How to boost your productivity using AI?
✔️Productivity,👨🏼💻iMagazine,⭐️Featured
Everyone’s talking about AI these days. Artificial Intelligence. It’s everywhere – on the news, in podcasts, at dinner parties. While the concept has been around since the Terminator movies which scared us into thinking machines would take over the world, it wasn’t until ChatGPT burst onto the scene a few years ago that AI became something we could actually touch, play with, and use in our daily lives. In this article I’ll be sharing my own experiences using AI and how at the end of the day, I believe it’s an amazing productivity booster.

- What is AI? Will it take our jobs?
- How my team and I are using AI for work
- Tip 1: always verify AI
- The “creepy” side of AI – voice, video, and graphics
- Tip 2: be authentic!
- AI features coming to Nozbe
- How AI impacts productivity
What is AI? Will it take our jobs?
AI isn’t just chatbots. It’s also technologies that create graphics, generate videos, and even clone your voice. And with all this power comes the inevitable question: is AI really that good, or does it just make stuff up? And most importantly – will it take our jobs?

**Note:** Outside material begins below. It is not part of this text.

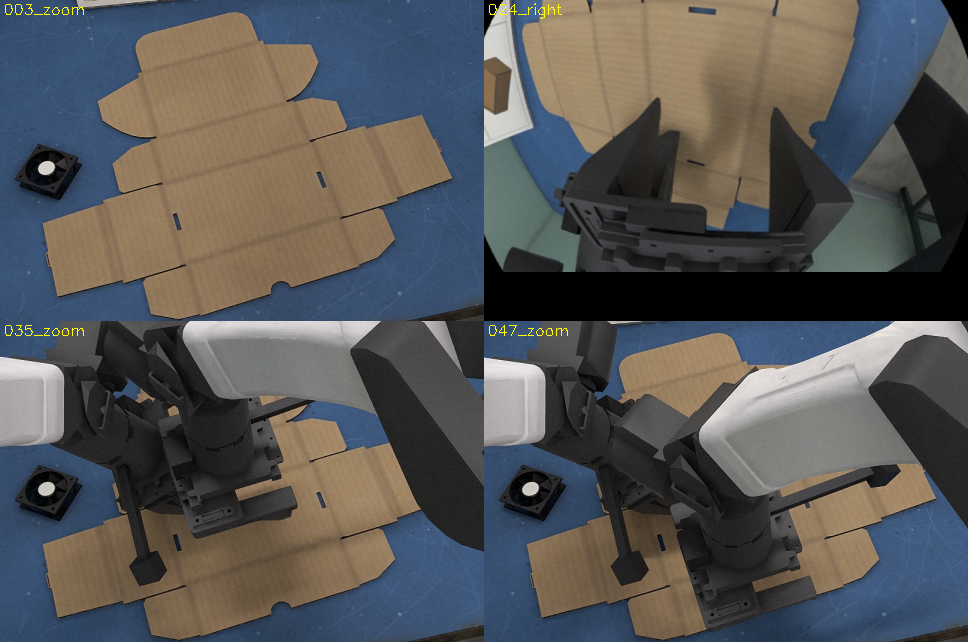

So, let’s talk about jobs. While some jobs will change, I don’t think it’s going to make us all unemployed. What I believe AI will do is improve our work. Especially the tedious stuff – the boring tasks we didn’t want to do anyway, or the ones that used to take hours of mind-numbing effort.
This isn’t new. Every major technological shift changes the job market. Who would have predicted that “YouTuber” would become one of the most respected professions today? Or that the phone – a device once permanently attached to a wall – would evolve into a supercomputer in our pocket?
AI is following the same pattern. It automates and enhances our work. But here’s what excites me most: for some people, AI doesn’t just improve productivity – it gives them genuine superpowers. And I’ve seen this happen right here in our Nozbe team since we started to use it daily at work.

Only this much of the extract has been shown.